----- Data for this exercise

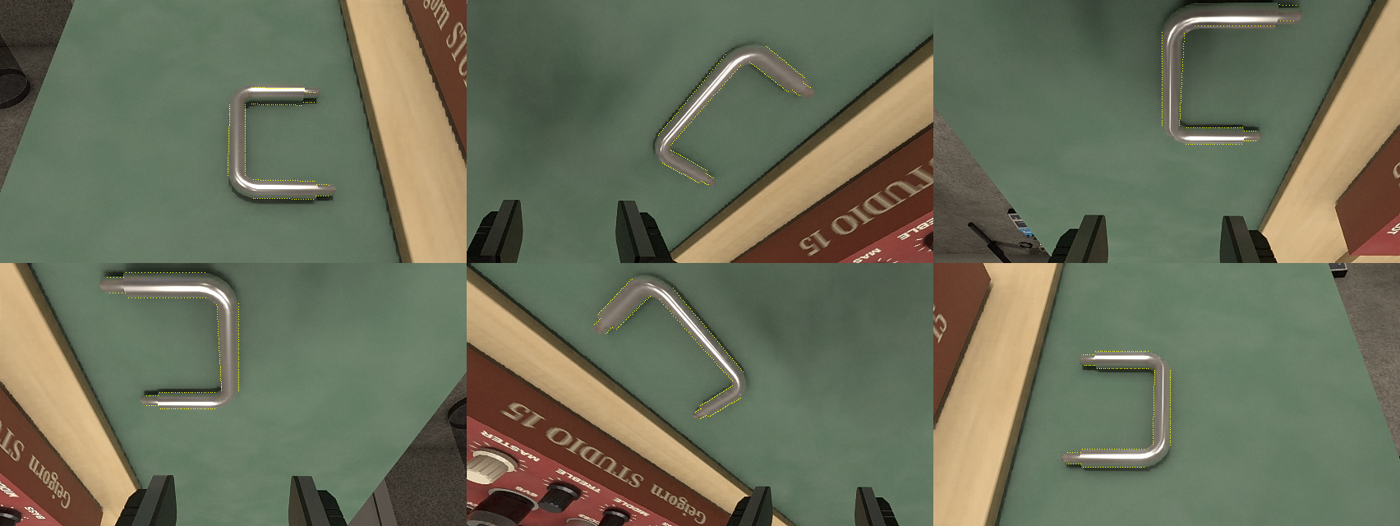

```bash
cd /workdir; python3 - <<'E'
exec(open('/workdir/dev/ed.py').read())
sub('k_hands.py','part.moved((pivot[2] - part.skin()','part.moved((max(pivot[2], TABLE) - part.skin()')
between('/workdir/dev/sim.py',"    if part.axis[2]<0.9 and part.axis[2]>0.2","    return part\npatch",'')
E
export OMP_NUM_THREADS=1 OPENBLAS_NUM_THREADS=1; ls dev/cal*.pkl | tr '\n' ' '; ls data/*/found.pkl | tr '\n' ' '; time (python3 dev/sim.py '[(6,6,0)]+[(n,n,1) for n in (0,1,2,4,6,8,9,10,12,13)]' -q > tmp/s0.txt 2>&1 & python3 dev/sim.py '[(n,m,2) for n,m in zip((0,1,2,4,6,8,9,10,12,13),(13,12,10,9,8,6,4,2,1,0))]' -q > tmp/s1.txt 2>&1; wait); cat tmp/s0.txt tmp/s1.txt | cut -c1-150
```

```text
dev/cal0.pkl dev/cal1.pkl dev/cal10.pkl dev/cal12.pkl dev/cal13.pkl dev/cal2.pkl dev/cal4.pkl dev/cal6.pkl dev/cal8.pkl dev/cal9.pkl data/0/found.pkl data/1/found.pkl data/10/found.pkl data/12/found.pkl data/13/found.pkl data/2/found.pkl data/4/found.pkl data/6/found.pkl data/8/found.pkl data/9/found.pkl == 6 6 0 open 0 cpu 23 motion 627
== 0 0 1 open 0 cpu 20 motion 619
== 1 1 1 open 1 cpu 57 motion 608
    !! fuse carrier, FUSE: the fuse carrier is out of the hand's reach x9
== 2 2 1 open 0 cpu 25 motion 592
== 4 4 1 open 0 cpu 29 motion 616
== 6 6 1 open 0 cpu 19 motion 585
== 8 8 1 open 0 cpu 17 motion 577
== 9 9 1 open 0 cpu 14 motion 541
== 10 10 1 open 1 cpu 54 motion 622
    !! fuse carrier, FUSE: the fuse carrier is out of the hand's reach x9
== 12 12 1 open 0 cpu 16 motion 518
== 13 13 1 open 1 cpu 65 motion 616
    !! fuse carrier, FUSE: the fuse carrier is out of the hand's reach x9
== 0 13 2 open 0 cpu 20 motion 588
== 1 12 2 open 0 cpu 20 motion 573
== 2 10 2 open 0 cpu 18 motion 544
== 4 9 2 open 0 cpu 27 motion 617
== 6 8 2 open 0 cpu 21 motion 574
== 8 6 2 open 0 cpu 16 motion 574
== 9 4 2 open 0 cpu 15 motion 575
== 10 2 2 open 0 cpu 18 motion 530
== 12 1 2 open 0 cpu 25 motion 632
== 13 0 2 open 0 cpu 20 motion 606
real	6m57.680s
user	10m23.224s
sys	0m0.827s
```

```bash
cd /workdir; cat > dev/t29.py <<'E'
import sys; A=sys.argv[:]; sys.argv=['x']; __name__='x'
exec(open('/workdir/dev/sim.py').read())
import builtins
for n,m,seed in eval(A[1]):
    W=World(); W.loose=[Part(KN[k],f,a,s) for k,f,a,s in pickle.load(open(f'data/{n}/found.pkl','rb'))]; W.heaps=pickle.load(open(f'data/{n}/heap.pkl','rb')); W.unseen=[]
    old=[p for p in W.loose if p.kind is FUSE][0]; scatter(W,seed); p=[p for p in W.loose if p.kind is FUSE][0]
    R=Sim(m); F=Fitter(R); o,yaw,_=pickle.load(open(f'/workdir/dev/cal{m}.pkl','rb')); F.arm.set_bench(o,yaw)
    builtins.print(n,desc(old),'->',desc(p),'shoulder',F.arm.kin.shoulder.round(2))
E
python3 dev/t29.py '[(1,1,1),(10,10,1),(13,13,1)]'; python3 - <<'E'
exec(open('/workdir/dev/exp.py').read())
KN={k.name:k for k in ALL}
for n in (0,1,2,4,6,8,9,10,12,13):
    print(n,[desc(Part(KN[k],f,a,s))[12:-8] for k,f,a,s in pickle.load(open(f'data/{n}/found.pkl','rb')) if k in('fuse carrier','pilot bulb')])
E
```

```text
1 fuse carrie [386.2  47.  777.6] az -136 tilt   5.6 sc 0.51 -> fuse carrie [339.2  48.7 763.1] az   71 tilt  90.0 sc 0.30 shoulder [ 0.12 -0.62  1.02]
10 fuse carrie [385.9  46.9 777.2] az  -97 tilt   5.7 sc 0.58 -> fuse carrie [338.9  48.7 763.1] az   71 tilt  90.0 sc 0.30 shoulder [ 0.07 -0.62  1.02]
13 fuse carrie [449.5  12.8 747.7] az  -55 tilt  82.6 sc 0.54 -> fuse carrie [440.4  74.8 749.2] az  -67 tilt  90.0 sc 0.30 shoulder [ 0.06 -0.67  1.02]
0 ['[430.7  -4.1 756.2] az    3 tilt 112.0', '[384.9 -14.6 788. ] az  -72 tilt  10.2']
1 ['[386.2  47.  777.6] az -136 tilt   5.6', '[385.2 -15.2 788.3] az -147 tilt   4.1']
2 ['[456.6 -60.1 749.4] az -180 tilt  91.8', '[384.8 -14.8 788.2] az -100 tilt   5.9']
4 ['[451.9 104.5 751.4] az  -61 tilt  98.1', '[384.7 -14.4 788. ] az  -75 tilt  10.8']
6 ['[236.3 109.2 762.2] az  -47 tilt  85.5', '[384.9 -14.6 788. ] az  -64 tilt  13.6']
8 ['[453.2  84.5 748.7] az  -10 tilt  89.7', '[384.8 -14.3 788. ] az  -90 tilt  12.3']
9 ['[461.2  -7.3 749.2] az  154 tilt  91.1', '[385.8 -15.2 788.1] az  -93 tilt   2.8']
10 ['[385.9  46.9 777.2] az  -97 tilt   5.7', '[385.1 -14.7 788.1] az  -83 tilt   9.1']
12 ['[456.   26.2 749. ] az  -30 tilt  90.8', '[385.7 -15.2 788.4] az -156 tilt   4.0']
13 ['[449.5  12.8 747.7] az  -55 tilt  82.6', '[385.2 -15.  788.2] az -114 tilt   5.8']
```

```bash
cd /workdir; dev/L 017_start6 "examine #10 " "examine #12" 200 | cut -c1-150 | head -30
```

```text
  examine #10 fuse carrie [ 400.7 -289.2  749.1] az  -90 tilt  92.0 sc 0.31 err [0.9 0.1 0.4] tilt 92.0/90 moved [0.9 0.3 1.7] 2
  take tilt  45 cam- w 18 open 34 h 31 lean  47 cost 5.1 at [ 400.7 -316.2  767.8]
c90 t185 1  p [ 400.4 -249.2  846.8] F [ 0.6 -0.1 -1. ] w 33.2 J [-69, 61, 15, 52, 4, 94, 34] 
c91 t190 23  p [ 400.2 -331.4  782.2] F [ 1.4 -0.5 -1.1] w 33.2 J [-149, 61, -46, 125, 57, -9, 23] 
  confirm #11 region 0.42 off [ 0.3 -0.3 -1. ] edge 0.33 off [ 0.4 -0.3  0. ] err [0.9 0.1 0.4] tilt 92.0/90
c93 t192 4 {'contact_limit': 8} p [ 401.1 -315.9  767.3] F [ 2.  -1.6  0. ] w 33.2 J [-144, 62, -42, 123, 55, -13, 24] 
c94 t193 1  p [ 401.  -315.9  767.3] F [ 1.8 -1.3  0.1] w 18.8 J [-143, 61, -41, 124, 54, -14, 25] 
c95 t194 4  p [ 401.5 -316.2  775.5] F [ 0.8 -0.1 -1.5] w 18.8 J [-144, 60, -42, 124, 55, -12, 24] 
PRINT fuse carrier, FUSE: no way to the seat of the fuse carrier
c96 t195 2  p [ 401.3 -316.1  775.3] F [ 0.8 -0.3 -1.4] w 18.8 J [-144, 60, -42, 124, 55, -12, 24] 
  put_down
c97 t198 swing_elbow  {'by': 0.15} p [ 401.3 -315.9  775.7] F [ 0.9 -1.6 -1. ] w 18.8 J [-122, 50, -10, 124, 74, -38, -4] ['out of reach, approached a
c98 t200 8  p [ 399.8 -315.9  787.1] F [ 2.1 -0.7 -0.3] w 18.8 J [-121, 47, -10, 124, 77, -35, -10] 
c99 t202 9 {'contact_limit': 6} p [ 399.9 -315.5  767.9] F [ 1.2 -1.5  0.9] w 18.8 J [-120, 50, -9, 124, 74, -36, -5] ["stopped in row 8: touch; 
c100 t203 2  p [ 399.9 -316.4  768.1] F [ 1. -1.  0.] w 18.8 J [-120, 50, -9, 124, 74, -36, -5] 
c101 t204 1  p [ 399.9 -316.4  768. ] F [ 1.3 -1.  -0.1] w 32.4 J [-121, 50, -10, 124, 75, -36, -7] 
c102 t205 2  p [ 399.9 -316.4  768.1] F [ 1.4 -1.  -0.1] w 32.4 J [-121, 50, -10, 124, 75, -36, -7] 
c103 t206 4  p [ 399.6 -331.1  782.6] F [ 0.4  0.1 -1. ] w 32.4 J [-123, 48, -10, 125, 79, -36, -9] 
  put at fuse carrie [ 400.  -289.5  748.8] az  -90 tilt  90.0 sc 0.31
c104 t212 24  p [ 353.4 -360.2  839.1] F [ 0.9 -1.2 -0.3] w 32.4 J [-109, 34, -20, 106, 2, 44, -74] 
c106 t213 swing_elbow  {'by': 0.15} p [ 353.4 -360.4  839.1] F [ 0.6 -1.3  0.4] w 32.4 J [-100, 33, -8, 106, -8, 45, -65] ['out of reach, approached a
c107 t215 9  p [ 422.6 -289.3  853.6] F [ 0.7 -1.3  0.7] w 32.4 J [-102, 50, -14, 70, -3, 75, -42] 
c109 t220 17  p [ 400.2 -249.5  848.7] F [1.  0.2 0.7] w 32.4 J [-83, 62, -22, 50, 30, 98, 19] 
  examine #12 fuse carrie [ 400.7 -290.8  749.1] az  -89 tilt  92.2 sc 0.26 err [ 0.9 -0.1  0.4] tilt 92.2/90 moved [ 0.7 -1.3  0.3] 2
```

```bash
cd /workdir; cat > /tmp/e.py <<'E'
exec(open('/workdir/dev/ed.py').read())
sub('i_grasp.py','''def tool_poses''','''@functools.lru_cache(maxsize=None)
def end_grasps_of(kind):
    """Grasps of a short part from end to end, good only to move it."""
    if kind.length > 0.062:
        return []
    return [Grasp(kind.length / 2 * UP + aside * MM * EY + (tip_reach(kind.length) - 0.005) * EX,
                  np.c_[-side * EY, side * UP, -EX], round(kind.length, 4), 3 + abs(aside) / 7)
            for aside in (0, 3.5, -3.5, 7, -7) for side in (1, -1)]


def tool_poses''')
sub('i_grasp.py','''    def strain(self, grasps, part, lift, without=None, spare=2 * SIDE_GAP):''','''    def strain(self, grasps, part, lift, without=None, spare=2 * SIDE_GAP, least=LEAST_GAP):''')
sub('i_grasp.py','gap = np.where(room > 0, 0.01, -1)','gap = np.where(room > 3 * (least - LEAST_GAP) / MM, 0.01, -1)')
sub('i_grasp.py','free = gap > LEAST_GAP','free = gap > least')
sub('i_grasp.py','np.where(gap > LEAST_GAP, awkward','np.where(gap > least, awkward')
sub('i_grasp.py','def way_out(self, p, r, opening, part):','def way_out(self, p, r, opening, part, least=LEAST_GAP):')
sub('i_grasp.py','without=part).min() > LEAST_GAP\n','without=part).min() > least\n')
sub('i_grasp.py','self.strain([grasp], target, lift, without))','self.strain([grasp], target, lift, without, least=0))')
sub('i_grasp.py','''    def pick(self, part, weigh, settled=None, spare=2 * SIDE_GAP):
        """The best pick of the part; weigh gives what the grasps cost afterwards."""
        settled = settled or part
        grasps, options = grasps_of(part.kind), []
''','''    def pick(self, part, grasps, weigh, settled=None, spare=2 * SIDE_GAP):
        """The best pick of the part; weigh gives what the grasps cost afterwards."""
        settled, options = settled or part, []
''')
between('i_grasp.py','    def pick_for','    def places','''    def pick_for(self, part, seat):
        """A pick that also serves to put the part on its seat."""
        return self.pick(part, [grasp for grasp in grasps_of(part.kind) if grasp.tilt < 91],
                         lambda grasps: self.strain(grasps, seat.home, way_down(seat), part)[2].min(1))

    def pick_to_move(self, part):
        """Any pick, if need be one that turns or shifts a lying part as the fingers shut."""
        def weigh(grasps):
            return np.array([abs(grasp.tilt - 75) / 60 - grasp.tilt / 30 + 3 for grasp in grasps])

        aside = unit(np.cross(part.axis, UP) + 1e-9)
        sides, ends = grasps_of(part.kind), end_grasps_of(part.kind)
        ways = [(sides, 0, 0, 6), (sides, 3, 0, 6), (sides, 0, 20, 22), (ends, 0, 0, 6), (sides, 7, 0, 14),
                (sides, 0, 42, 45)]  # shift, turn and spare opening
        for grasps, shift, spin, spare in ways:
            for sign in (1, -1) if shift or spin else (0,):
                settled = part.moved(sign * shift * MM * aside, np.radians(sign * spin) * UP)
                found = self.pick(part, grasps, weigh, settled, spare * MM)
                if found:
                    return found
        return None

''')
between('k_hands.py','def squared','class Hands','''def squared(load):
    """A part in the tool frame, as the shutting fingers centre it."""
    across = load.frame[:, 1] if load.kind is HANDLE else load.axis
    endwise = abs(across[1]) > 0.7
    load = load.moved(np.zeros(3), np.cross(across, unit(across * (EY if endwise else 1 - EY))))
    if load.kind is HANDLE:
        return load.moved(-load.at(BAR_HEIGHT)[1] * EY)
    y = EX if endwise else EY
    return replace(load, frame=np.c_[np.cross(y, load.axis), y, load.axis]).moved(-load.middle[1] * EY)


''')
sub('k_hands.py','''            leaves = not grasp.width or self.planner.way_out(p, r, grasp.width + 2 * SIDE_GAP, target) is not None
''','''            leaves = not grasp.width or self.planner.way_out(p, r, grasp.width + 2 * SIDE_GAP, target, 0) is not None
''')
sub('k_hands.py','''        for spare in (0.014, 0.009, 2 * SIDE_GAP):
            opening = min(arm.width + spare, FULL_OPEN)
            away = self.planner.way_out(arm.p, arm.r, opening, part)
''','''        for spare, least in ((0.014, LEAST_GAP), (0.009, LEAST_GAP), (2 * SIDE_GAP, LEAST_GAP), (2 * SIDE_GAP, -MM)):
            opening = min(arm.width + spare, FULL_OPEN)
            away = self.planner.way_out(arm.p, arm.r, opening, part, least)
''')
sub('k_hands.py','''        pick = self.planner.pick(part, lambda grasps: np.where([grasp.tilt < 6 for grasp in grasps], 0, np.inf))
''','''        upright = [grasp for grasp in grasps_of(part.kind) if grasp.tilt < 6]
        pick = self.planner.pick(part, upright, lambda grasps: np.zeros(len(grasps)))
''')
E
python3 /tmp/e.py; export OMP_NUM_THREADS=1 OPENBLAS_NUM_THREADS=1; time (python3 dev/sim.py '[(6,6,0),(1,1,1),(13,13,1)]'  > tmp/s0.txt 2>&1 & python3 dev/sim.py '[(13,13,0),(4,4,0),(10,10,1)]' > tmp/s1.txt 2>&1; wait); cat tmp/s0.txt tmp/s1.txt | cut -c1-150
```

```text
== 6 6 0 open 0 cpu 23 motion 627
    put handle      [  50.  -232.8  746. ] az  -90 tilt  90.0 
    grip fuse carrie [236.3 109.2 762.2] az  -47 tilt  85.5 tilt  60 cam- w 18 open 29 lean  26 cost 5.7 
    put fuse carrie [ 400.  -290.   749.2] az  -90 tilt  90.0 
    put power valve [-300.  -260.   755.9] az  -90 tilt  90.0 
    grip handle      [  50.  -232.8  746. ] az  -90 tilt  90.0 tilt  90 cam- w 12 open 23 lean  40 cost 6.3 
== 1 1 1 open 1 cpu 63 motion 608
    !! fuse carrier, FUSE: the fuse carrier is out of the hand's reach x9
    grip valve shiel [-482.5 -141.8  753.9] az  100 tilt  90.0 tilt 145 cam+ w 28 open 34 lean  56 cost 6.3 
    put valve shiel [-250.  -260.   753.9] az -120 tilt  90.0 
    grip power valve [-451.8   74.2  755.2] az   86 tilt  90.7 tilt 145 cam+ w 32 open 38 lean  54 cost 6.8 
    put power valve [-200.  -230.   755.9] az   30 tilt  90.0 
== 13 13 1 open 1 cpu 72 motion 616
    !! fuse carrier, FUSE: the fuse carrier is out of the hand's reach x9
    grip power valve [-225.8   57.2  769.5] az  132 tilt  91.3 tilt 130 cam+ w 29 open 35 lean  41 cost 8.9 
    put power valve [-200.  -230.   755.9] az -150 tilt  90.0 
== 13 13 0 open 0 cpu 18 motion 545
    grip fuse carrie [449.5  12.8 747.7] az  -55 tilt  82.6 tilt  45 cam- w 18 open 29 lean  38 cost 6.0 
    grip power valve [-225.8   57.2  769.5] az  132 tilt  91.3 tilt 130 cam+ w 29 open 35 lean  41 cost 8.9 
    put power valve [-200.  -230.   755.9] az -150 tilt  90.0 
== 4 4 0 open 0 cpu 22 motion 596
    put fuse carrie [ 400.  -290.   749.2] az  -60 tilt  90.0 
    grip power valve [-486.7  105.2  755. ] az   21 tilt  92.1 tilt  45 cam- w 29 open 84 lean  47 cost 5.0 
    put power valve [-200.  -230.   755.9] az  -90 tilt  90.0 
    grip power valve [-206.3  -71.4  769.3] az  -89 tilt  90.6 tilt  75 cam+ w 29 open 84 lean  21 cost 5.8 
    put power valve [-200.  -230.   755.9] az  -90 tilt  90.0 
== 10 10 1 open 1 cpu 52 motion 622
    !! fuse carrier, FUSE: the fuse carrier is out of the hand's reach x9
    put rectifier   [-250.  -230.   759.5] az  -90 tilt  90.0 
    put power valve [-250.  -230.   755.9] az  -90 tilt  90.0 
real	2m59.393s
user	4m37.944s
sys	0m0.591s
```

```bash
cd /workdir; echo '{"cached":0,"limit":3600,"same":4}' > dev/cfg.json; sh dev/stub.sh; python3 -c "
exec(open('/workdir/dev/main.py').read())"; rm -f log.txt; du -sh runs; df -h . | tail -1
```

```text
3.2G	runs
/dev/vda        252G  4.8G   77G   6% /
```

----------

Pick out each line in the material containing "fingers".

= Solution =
        """Any pick, if need be one that turns or shifts a lying part as the fingers shut."""
    """A part in the tool frame, as the shutting fingers centre it."""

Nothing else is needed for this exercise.